Since he was a pastor in California at this time, it actually is believable. But, true or not, it informed a lifelong dislike of Republicans and hatred of Richard Nixon in particular.

Text of page San Bernardino Sun, Volume 57, Number 260, 30 June 1951



(text of article)
Christian Church to Install New Minister of Education
  The Rev. Quintin R. DeYoung, newly-called minister of education at the First Christian church, will be formally installed at the 10:50 morning worship tomorrow, the Rev. James H. Parrott, pastor, announced. 
  John M. Asbill, chairman of the board 'of elders, and Vilas M. Spoor, chairman of the church board, will conduct the installation. At 4 p.m. Sunday the church will honor the Rev. Mr. DeYoung and his family with a reception in the church social hall. 
  A native of Grand Rapids, Mich., the new minister of education was educated in San Diego. After his marriage he was associated with Safeway Stores and became a manager in the San Francisco area, but resigned to enter Chapman college in Los Angeles. After receiving his degree in 1945 he became pastor in Artesia. He left this church to take a scholarship at Yale university for two years. 
  He was minister of Woodmount Union chapel in Connecticut in1916 and 1947. Because of the ill health of one of their children; the DeYoungs returned to California, where he became registrar and dean of students at Chapman college. He later taught religion there and for the past year he was assistant to president Dr. George N. Reeves. 
  The DeYoungs and their three children, Rickey, 13; Sharon, 10, and Timothy, 2, have made their home at 753 Arrowhead avenue.

--
I was still close with him when he was looking for a place to retire. We drove down to Carlsbad (about 30 miles north of San Diego) and looked at Condos. Ultimately he and Donna moved to a triple-wide unit (we were never to call it a trailer or a mobile home) at a beautiful park on the Ocean. There he lived until in retirement until 1998, when he died at age 82.

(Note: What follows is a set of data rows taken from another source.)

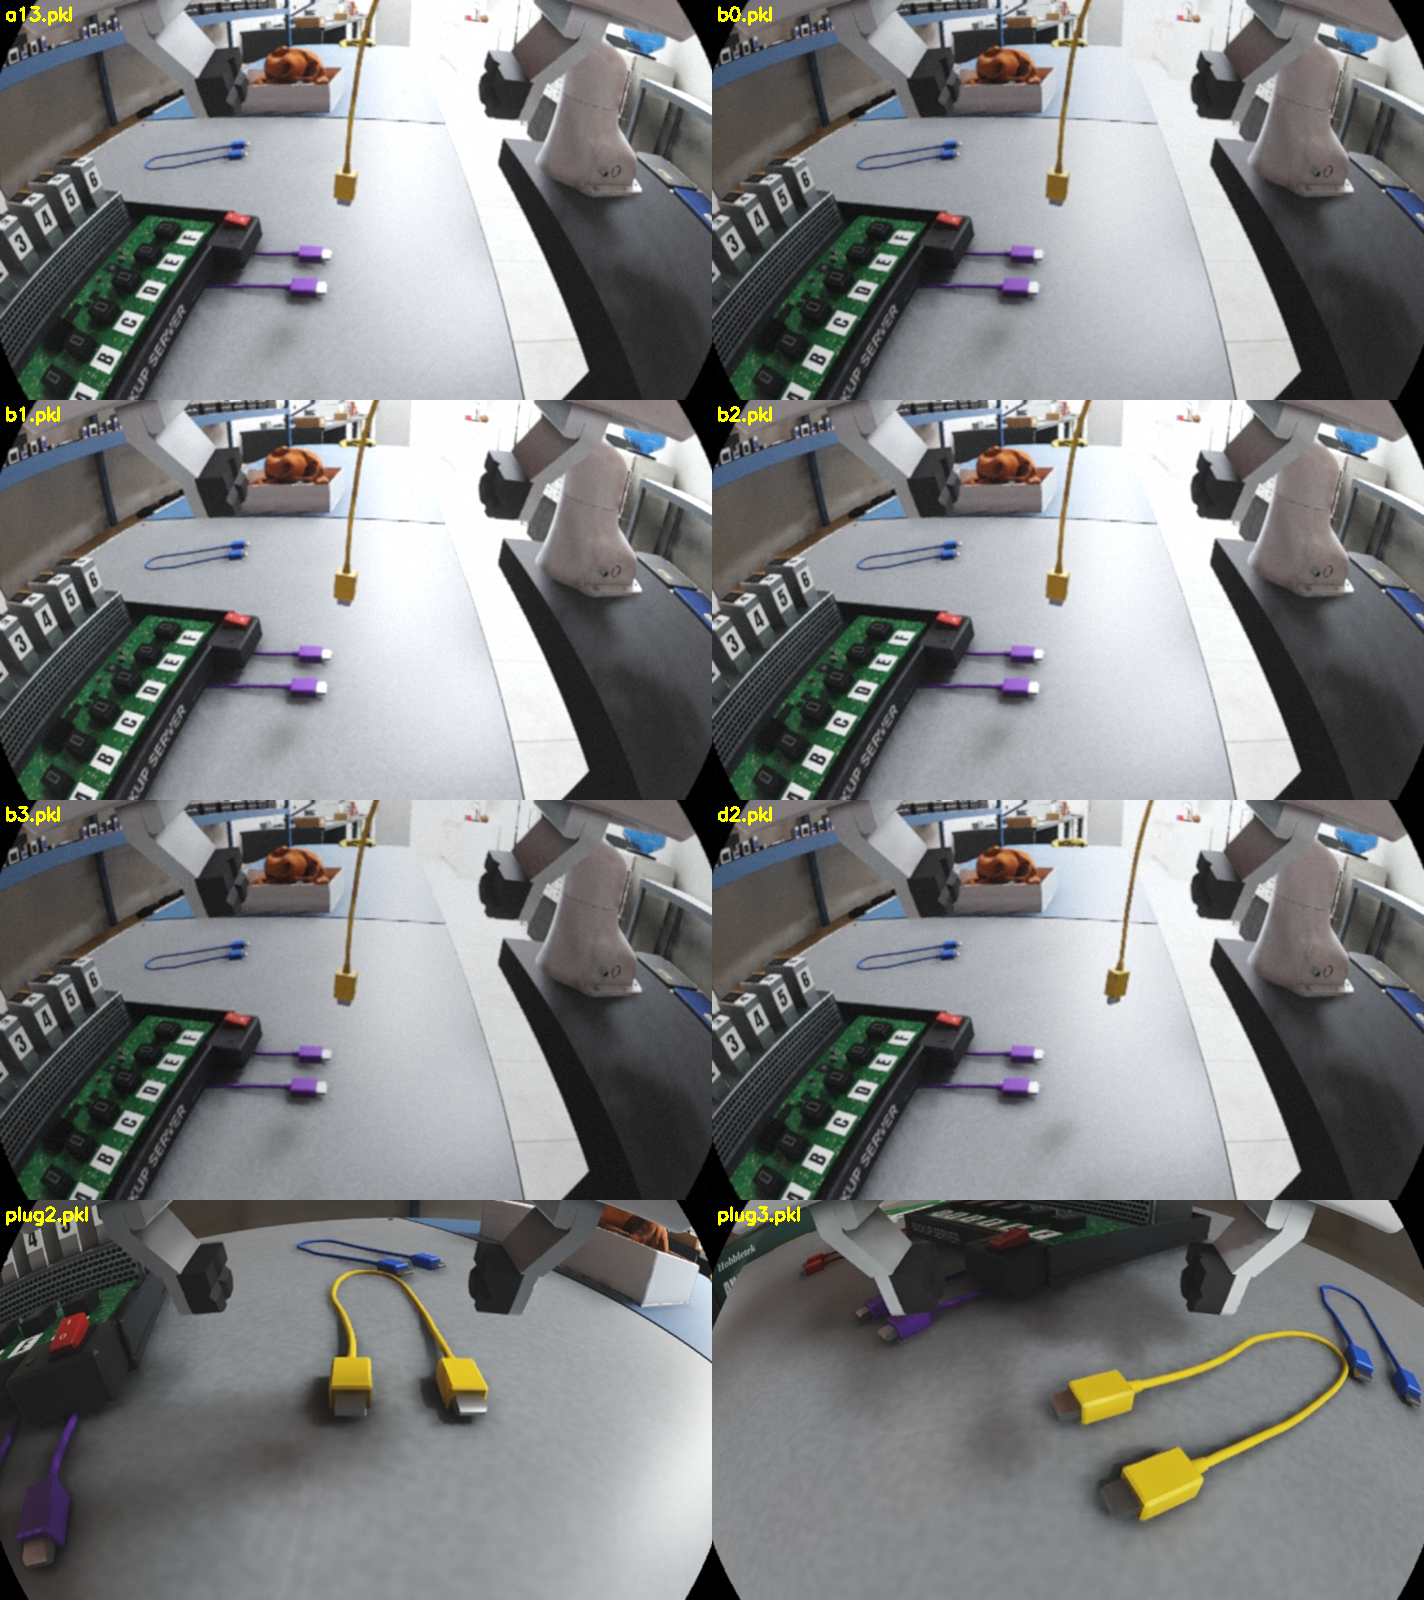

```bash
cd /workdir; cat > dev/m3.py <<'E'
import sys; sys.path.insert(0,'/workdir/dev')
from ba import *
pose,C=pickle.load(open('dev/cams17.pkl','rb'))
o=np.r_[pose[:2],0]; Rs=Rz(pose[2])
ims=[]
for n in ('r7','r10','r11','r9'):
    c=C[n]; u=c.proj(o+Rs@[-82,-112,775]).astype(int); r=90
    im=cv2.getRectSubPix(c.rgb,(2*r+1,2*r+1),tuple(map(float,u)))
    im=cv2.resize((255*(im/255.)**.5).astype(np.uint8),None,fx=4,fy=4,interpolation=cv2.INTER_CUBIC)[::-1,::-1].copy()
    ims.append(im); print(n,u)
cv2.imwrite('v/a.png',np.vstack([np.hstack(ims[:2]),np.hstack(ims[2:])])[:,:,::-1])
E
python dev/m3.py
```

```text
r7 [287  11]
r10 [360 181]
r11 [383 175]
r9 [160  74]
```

As I said, every time I saw him, he was great to me. I think it was easier to dislike the idea I was gay, than to dislike me. Up  the end we still talked about zoos (he was a member of the San Diego Zoo and I was a member of the LA Zoo) and Republicans.

1 comment:

  1. Fascinating stuff. I wish I had more memories of my grandfather. The only things I remember about him is that he would pick me up and rub my face with his scruffy whiskers (in a fun way) and carry me on his shoulders through the apple orchard.